API公開は金融機関の生き残り策:シリコンバレーバンク

「金融イノベーションビジネスカンファレンスFIBC2017」が3日、丸ビルホール&コンファレンススクエアで開催された。米テクノロジー産業を中心に金融サービスを提供するシリコンバレーバンク(SIlicon Valley bank)のダニエル・ケイマリング氏が登壇した。

1982年に創業したシリコンバレーバンクはナスダック上場のハイテク新興金融機関。土地柄、テック企業向けの融資やベンチャーキャピタル(VC)を手がけており、リーマンショック以降、伝統的でない経営方法により、米国で存在感を強めた。

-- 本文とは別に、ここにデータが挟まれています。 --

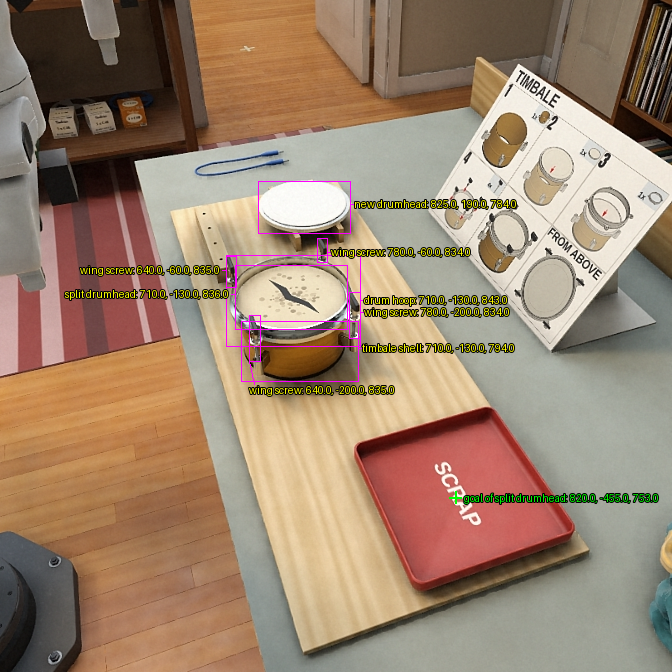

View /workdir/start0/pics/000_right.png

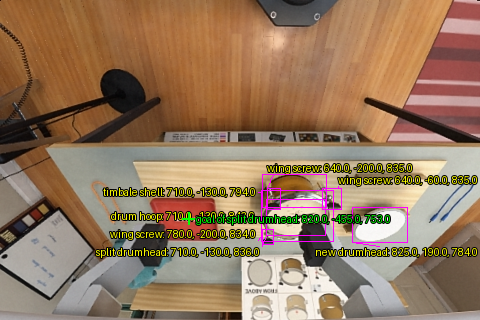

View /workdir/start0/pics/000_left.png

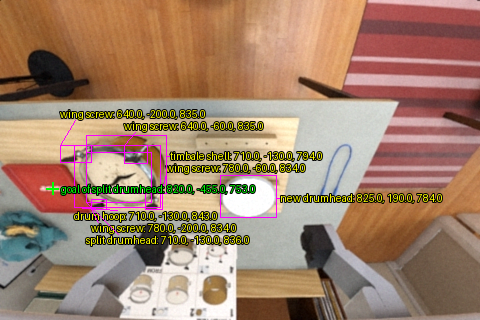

ケイマリング氏は銀行業界が変化を強いられていると強調した。「市場の競争が激しくなり、金融機関の提供する商品が差別化要因をもてず、マージンの圧縮は毎日続いている。コンピューティングのコストは極めて安くなり、人々のポケットに収まるようになった」。

ケイマリング氏は「クラウドコンピューティングとスマートフォンが金融機関を直撃している。スマートフォンが消費者のニーズをドラスティックに変えている。大手金融機関が提供する多種多様なサービスの一つひとつを、スタートアップがプロダクトを開発している。銀行機能はアンバンドルされる可能性に瀕している」と語った。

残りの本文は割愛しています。